Memang, kebutuhan masyarakat akan kendaraan dari hari ke hari semakin meningkat, mereka menginginkan segala sesuatunya secara praktis dan mudah. Sehingga mereka memilih mobil  untuk mengangkut semua anggota keluarga atau rekannya dalam satu kendaraan. Namun tidak semua orang telah memiliki mobil, peluang inilah yang dijadikan sebagai alasan pentingnya usaha rental mobil.

Usaha rental mobil biasanya menetapkan biaya sewanya secara harian. Rata-rata pemilik rental menyewakan kendaraan dengan durasi 12 jam, atau 24 jam dengan biaya yang berbeda – beda. Penyewa tidak bertanggung jawab terhadap perawatan mobil, namun biaya sewa yang dibayar belum termasuk biaya BBM dan biaya sopir.

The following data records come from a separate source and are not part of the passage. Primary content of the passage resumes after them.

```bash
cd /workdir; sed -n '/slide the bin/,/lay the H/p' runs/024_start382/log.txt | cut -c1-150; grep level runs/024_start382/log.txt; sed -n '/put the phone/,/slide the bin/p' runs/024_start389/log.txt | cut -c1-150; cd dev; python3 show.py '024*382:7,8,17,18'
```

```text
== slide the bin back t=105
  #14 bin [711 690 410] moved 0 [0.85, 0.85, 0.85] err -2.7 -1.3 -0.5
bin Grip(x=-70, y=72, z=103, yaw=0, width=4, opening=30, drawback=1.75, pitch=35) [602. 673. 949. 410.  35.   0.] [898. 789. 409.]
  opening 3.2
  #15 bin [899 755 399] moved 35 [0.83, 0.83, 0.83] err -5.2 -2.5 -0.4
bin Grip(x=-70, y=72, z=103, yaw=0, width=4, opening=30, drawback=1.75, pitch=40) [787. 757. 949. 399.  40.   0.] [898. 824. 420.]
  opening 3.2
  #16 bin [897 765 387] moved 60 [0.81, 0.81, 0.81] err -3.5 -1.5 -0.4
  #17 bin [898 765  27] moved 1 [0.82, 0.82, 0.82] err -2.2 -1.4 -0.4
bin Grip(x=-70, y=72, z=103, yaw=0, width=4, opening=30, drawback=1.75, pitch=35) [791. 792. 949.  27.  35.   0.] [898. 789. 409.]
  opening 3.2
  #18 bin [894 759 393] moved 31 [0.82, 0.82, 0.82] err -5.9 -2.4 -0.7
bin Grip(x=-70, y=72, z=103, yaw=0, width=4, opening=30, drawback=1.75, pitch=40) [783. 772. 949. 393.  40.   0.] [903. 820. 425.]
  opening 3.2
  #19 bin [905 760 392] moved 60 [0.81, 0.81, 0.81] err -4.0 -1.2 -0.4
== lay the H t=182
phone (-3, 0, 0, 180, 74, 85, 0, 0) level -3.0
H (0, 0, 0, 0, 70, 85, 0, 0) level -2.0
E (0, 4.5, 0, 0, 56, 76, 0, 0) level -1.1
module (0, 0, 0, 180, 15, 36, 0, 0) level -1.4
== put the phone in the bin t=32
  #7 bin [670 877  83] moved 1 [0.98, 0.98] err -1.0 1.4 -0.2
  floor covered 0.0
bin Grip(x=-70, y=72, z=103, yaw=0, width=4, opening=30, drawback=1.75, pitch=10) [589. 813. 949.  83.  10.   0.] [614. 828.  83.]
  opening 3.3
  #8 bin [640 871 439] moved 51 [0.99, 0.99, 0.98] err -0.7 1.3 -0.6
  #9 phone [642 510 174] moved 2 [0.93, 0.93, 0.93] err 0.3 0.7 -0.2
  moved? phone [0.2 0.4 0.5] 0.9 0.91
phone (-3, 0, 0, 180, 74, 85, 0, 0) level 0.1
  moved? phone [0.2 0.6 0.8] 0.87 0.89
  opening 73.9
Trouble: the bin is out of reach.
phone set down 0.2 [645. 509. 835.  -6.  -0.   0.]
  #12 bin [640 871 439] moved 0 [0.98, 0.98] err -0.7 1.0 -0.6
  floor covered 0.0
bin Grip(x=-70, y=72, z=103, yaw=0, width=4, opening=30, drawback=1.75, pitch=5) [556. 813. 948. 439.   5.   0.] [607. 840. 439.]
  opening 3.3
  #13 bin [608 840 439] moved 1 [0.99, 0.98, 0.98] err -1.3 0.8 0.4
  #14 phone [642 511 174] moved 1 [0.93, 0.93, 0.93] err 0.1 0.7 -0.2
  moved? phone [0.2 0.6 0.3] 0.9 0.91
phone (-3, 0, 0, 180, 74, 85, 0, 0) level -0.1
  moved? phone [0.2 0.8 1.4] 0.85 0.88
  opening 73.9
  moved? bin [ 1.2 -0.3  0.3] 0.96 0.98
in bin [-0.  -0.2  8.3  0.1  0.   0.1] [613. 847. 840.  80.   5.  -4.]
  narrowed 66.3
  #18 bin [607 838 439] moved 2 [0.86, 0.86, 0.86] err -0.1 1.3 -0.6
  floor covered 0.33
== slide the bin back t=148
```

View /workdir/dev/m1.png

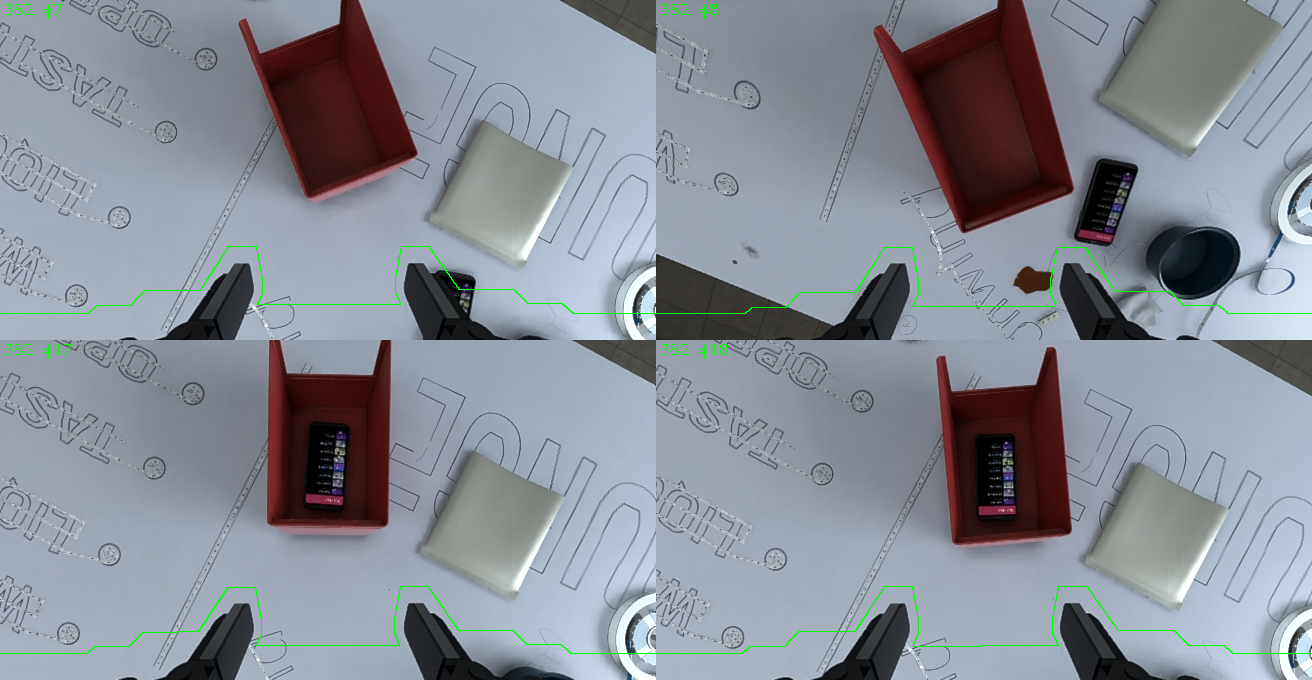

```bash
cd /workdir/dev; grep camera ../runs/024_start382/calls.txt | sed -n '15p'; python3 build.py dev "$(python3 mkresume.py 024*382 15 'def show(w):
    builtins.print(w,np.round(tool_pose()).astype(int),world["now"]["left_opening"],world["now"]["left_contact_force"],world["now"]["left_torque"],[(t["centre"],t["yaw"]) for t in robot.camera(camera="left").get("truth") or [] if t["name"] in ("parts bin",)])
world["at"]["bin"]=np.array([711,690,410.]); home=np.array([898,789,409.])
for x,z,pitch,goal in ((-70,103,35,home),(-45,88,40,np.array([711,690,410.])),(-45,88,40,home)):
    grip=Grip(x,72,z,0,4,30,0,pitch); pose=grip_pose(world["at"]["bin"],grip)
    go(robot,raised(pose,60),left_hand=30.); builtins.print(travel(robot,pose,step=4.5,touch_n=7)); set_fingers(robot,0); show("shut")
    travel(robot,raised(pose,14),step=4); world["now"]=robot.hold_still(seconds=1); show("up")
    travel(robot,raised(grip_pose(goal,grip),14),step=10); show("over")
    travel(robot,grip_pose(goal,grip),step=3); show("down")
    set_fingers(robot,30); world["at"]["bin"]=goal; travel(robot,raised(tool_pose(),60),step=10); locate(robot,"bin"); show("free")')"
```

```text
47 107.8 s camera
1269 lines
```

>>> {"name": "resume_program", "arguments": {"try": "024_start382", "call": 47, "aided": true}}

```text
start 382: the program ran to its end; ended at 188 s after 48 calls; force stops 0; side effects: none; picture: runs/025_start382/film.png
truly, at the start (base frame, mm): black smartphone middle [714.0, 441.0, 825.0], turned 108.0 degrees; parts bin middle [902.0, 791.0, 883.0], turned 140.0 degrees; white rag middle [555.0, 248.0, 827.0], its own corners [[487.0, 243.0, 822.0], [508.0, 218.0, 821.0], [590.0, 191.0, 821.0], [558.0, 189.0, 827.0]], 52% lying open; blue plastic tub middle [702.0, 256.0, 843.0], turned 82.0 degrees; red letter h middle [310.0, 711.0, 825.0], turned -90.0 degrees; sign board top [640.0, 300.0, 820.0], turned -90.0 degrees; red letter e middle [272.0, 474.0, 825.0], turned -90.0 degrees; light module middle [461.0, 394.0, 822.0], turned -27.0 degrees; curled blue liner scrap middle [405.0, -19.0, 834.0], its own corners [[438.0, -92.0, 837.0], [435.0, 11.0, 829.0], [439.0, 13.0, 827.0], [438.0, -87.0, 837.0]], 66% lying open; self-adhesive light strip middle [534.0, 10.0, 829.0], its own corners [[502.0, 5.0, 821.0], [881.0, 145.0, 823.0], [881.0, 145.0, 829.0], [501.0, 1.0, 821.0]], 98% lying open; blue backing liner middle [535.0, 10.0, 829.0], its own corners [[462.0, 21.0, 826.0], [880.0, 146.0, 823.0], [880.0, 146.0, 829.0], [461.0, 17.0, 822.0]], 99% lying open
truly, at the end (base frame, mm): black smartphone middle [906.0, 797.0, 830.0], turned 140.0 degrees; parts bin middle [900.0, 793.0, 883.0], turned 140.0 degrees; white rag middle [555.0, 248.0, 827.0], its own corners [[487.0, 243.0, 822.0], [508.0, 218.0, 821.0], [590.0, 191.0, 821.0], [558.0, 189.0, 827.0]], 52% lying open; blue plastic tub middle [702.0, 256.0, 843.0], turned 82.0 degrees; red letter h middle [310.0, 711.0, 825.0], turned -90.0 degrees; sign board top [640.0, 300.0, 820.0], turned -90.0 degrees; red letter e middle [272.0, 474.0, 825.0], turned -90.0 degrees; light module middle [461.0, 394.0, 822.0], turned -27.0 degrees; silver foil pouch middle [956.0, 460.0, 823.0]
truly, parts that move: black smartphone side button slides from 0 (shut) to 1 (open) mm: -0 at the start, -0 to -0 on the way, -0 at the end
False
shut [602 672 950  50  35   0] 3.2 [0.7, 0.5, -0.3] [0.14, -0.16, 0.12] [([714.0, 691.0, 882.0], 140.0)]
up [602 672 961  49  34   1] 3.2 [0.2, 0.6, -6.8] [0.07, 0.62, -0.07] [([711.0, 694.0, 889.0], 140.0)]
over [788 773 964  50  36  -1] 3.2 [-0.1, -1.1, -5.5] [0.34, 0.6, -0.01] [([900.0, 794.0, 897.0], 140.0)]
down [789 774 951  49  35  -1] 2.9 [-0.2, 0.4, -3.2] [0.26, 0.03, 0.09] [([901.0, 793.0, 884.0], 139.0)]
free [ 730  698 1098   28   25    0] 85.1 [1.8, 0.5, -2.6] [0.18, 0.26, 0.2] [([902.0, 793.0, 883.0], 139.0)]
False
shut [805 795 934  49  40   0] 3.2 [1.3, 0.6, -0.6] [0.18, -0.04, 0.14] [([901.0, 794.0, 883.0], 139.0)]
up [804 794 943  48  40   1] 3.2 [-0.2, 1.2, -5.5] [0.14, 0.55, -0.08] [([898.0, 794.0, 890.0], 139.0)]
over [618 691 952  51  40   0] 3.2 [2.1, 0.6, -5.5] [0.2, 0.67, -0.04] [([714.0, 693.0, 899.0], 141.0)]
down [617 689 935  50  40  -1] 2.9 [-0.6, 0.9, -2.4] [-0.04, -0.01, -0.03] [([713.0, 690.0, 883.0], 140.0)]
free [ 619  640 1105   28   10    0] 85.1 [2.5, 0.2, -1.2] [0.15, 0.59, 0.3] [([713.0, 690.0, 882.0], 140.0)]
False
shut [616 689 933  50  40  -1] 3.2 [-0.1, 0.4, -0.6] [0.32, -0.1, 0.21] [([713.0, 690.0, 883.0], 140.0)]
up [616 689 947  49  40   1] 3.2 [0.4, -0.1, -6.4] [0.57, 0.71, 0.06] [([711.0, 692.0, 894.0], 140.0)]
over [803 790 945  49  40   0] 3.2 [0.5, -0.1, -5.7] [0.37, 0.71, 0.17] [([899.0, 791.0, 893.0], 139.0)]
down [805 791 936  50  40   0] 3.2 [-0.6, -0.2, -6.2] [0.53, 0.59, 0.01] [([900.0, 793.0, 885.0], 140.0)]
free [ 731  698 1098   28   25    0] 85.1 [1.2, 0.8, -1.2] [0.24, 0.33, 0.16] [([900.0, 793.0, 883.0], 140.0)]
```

Jika menginginkan sopir, jasa rental mobil juga menyediakan jasa sopir dengan tambahan biaya lagi.

Dikaitkan dengan sektor pariwisata di tanah air. Maraknya usaha rental mobil di tanah air, dipengaruhi oleh iklim wisata yang makin kondusif di tanah air. Menurut  Menteri Kebudayaan dan Pariwisata (Menbudpar) Ir. Jero Wacik, SE dalam jumpa pers Akhir Tahun 2010 lalu di Balairung Gedung Sapta Pesona Jakarta menyatakan bahwa pembangunan di bidang kebudayaan dan pariwisata bertumpu pada empat pilar strategis (four track strategy) yakni pro-pertumbuhan ekonomi (pro-growth),  pro-penciptaan lapangan kerja (pro-job), pro-pengentasan kemiskinan (pro-poor), dan pro-lingkungan hidup (pro-environment).

Nah, rental mobil berkaitan dengan pilar pro pertumbuhan ekonomi dan pro penciptaan lapangan kerja.Inilah yang perlu disinergikan oleh stake holder pariwisata di tanah air.

Menbudpar menjelaskan,  indikator kuantitatif capaian bidang pariwisata antara lain jumlah kunjungan wisatawan mancanegara (wisman) tahun 2010 sebesar 7.000.571 atau tumbuh sekitar 8,5% dibandingkan tahun 2009 sebesar 6.452.259 wisman.

Capaian kunjungan wisata tersebut menghasilkan devisa sebesar US$ 7,6 miliar dengan perhitungan rata-rata pengeluaran US$ 1.085.70/orang per kunjungan dan lama tinggal wisman rata-rata 8,04 hari.

Tahun 2011 Menbudpar memproyeksikan kunjungan wisman tahun 2011 sebesar 7,7 juta untuk target optimistis dan 7,3 target pesimistis. Sedangkan branding pariwisata Indonesia tahun 2011adalah Wonderful Indonesia, sedangkan tema pariwisata 2011 adalah Eco, Culture, and MICE.

Semoga sajian bertema bisnis di layanan transportasi di Indonesia ini dapat bermanfaat bagi pembaca.